Here begins a MySQL new bee tale of woe. I was working on a Rails app, writing tests, all was well. Then a co-worker told me the tests were failing for him. I couldn't reproduce it; they were working fine for me.
Later I noticed odd behavior - I would create records in the setup method and they would stick around. I flailed around for a bit, poking myself in the eye and such, and then finally got down to business and did a show create table my_table_name and whoa, it's MyISAM! That's not good. So I set this option in /etc/my.cnf:
default-storage-engine = innodb
Restarted MySQL - what's this, it wouldn't start! Checked the logs:
100303 18:37:37 [ERROR] Unknown/unsupported table type: INNODB 100303 18:37:37 [ERROR] Aborting
Now we're getting somewhere. The clincher:
mysql> show engines; +------------+---------+-----------------------------------------------------------+--------------+------+------------+ | Engine | Support | Comment | Transactions | XA | Savepoints | +------------+---------+-----------------------------------------------------------+--------------+------+------------+ | CSV | YES | CSV storage engine | NO | NO | NO | | MRG_MYISAM | YES | Collection of identical MyISAM tables | NO | NO | NO | | MEMORY | YES | Hash based, stored in memory, useful for temporary tables | NO | NO | NO | | MyISAM | DEFAULT | Default engine as of MySQL 3.23 with great performance | NO | NO | NO | +------------+---------+-----------------------------------------------------------+--------------+------+------------+ 4 rows in set (0.00 sec)

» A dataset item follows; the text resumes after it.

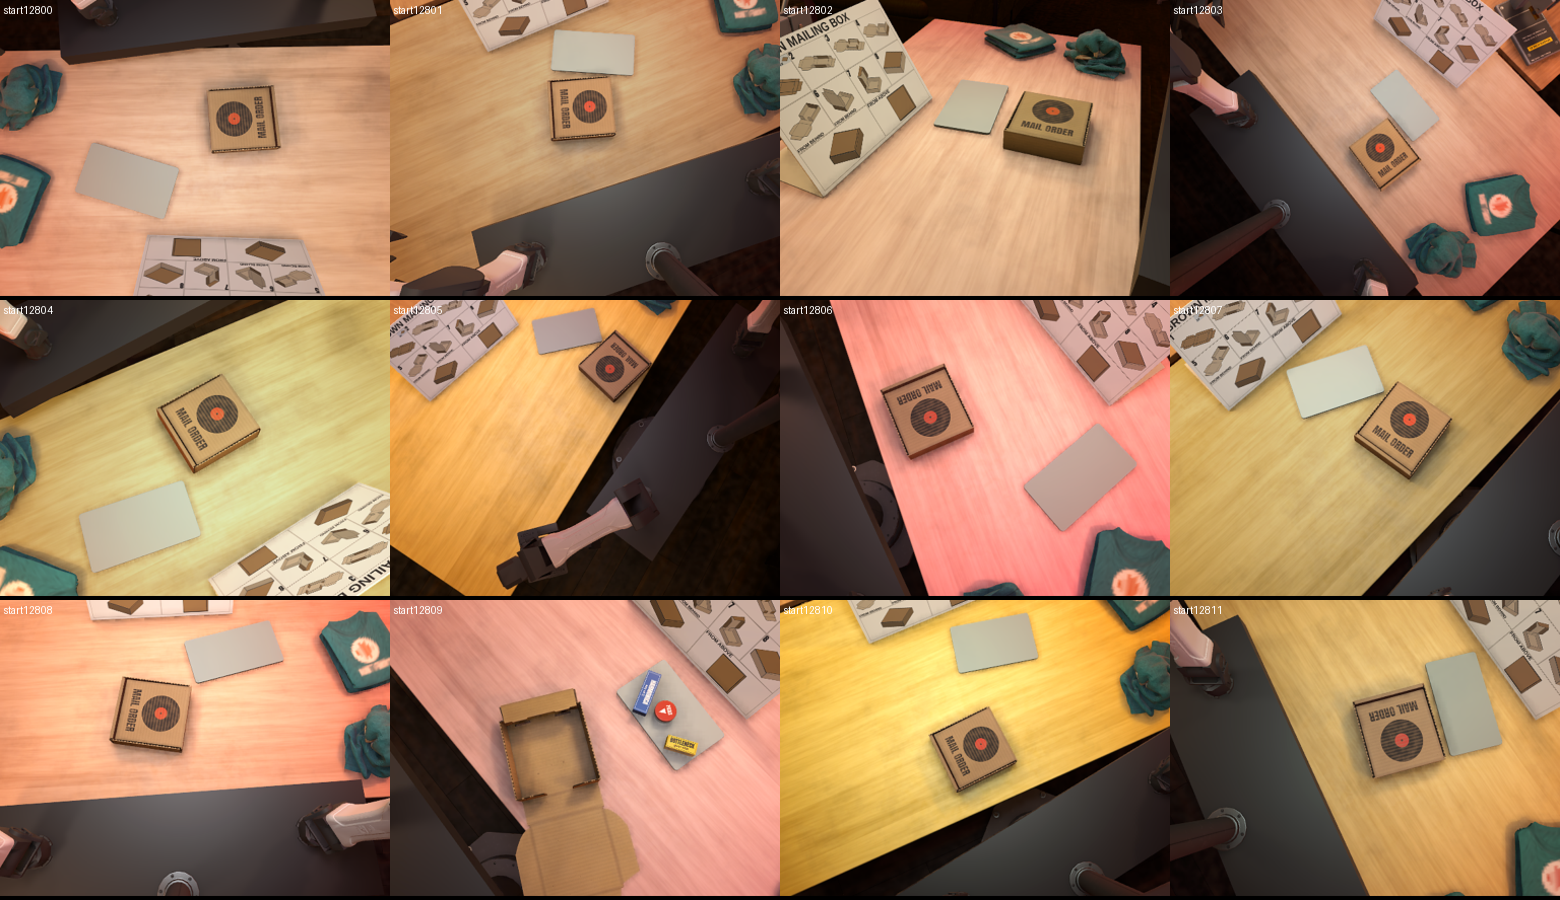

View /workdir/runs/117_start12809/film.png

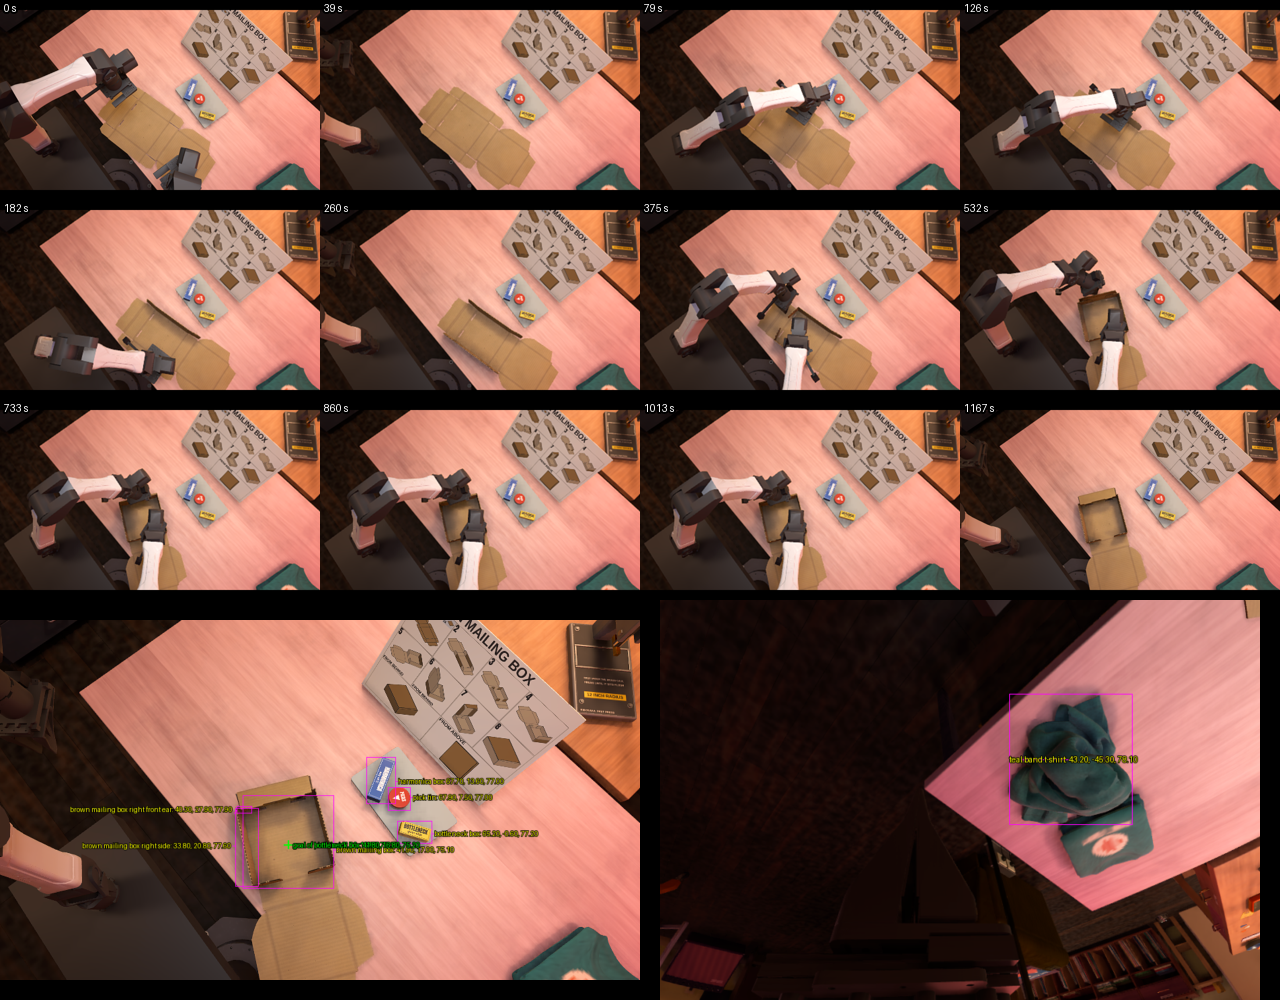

Notice what's not there? InnoDB! This was a MySQL 5.1.44 install that I had merrily compiled from source, feeling like quite the l33t h@x0r. But what I hadn't realized was that the InnoDB storage engine was now a plugin. After some more blundering this way and that, I settled on:
./configure --prefix=/usr/local/mysql51 \ --with-unix-socket-path=/usr/local/mysql51/run/mysql_socket \ --with-mysqld-user=mysql --enable-thread-safe-client --with-plugins=innobase
A make && make install and a MySQL restart later I'm up and running; show engines now displays InnoDB. Best of all, I could see and fix those test failures. Huzzah!
In retrospect I should have dove into the problem as soon as it was reported to me... live and learn.
Thanks for the explanation.
I have been blindly following the instructions mentioned at http://hivelogic.com/articles/compiling-mysql-on-snow-leopard . Now I notice that it compiles with -with-plugins=innobase and now I know why.
Posted by: Neerajdotname | March 04, 2010 at 11:56 AM
Cool, yeah, I just didn't think of looking at the installed storage engines at first... but the error messages eventually led me that way.